Weiser explained that an investigation by CDPHE found that the Center for COVID Control failed to obtain the necessary licensing required to perform COVID-19 testing in Colorado.

"Our consumer protection section also has received a significant number of complaints about safety conditions at their testing sites, including concerns about the appropriate use of personal protective equipment," Weiser said in the release.

"By violating these licensing requirements and ignoring health and safety protocols, the Center for COVID Control is putting Coloradans at risk and we’re taking action to protect public health.”

Investigators also found evidence that the company’s testing sites in the state are not lawfully certified under the federal Clinical Laboratory Improvement Amendments program. A CLIA certification is required by the Centers for Medicare & Medicaid Services for all non-research, non-forensic laboratory testing performed on humans in the U.S.

Weiser states in a cease-and-desist letter issued to the company [] that it is in violation of the Colorado Consumer Protection Act for misrepresenting the certification and approval of each of their testing sites in the state. Knowingly failing to protect the health and safety of consumers may also violate the CCPA’s prohibition of unfair or unconscionable acts and practices, a new provision in the law added in 2019 when Weiser worked with the state legislature to strengthen the state’s consumer protection laws.

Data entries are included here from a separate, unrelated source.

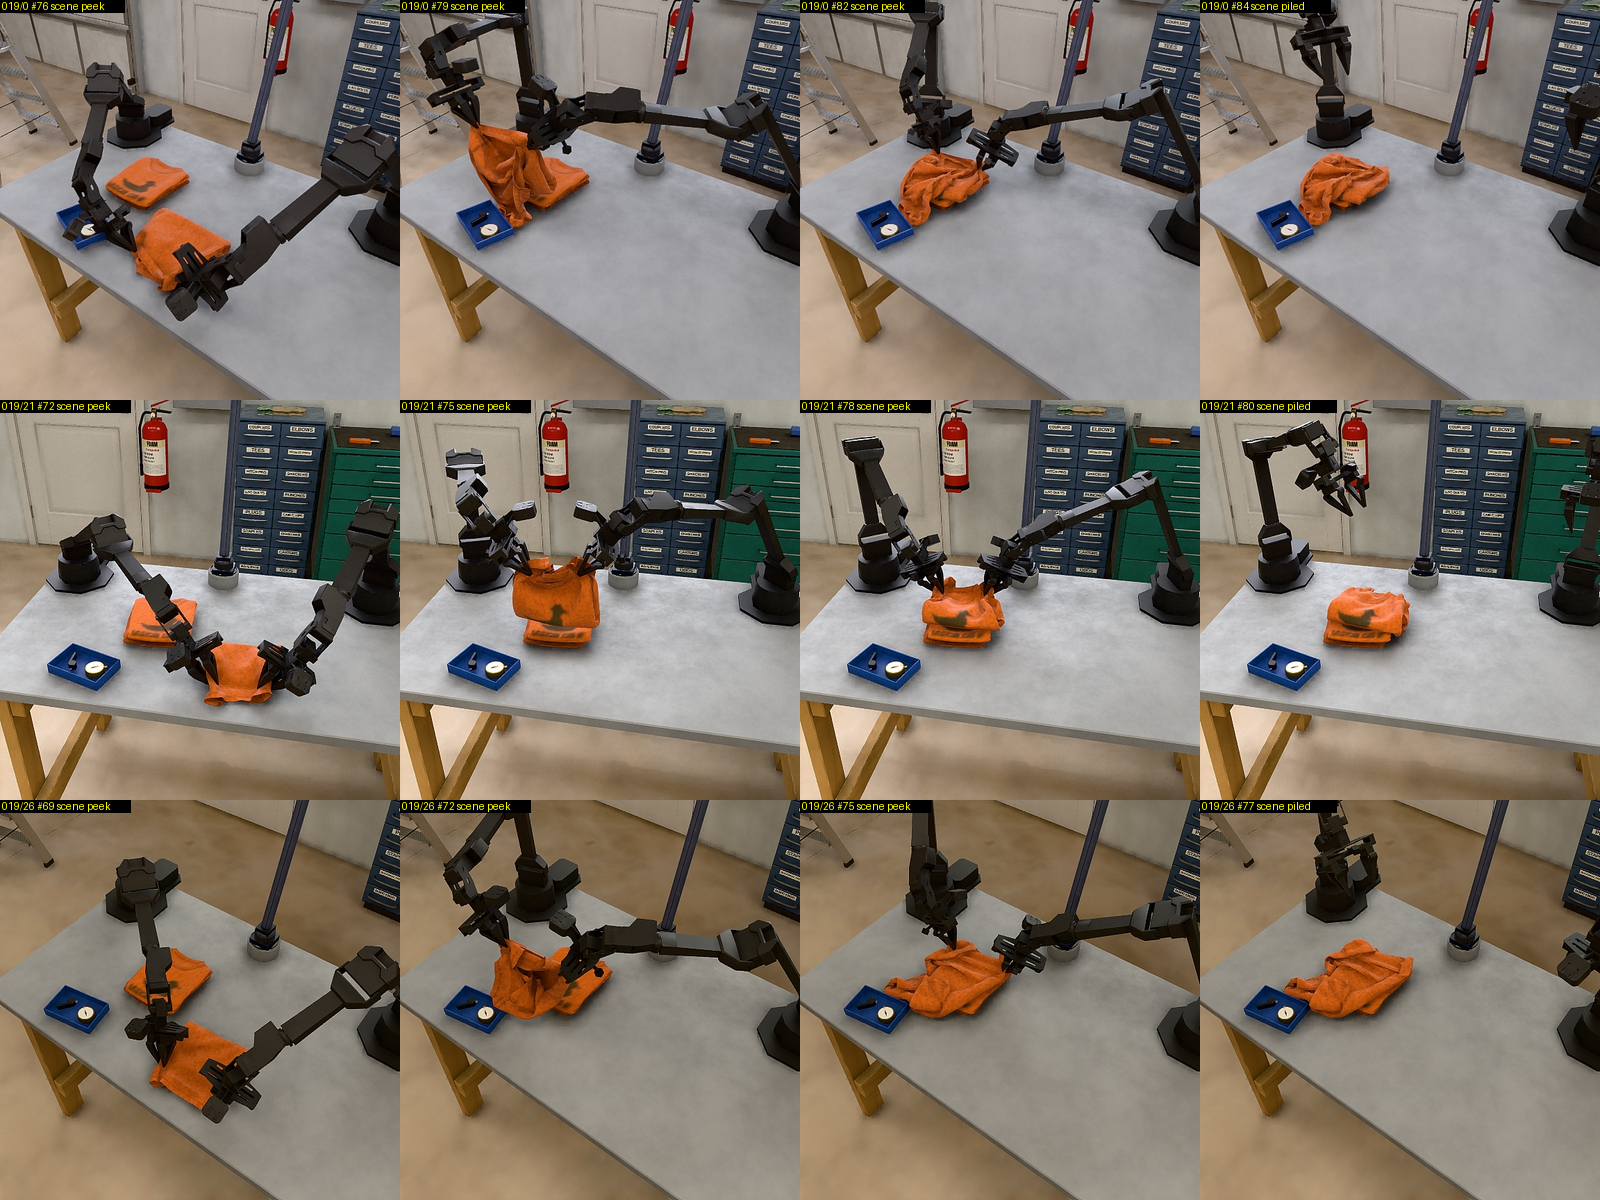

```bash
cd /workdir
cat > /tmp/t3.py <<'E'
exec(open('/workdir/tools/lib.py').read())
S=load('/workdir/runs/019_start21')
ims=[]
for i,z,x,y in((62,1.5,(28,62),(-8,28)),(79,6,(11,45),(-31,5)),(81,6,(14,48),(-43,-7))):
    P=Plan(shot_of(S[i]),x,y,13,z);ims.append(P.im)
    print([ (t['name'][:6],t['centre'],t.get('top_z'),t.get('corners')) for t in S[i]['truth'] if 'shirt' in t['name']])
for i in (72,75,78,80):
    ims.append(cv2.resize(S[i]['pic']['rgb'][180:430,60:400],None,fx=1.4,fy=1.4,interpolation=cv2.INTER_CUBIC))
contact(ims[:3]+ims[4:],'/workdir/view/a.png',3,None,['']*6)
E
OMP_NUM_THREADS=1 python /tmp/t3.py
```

In a second cease-and-desist letter sent on behalf of CDPHE [], Weiser says that the company is violating state public health orders that require entities performing COVID-19 testing in the state to report all test results, test result information, and cases of disease to CDPHE through the agency’s electronic laboratory reporting platform or through other CDPHE-approved methods. It is unlawful to violate, disobey, or disregard public health laws or lawful public health orders or regulations.

“The public needs to be able to have confidence and trust in testing sites. We’re thankful for the swift help of the Department of Law in halting these testing operations, protecting consumers, and ensuring public health orders are followed. We want Coloradans to know there are over 150 state-run community testing sites available and encourage them to keep getting tested to help slow the spread of COVID-19,” said Scott Bookman, Incident Commander, COVID-19 Response.

Weiser ordered the Center for COVID Control to stop operating each of its testing locations until it can demonstrate that the sites have all necessary certifications and are following the legal requirements to operate testing sites in Colorado.

The attorney general’s office may take further legal action if the company fails to comply with the cease-and-desist orders, the letters warn.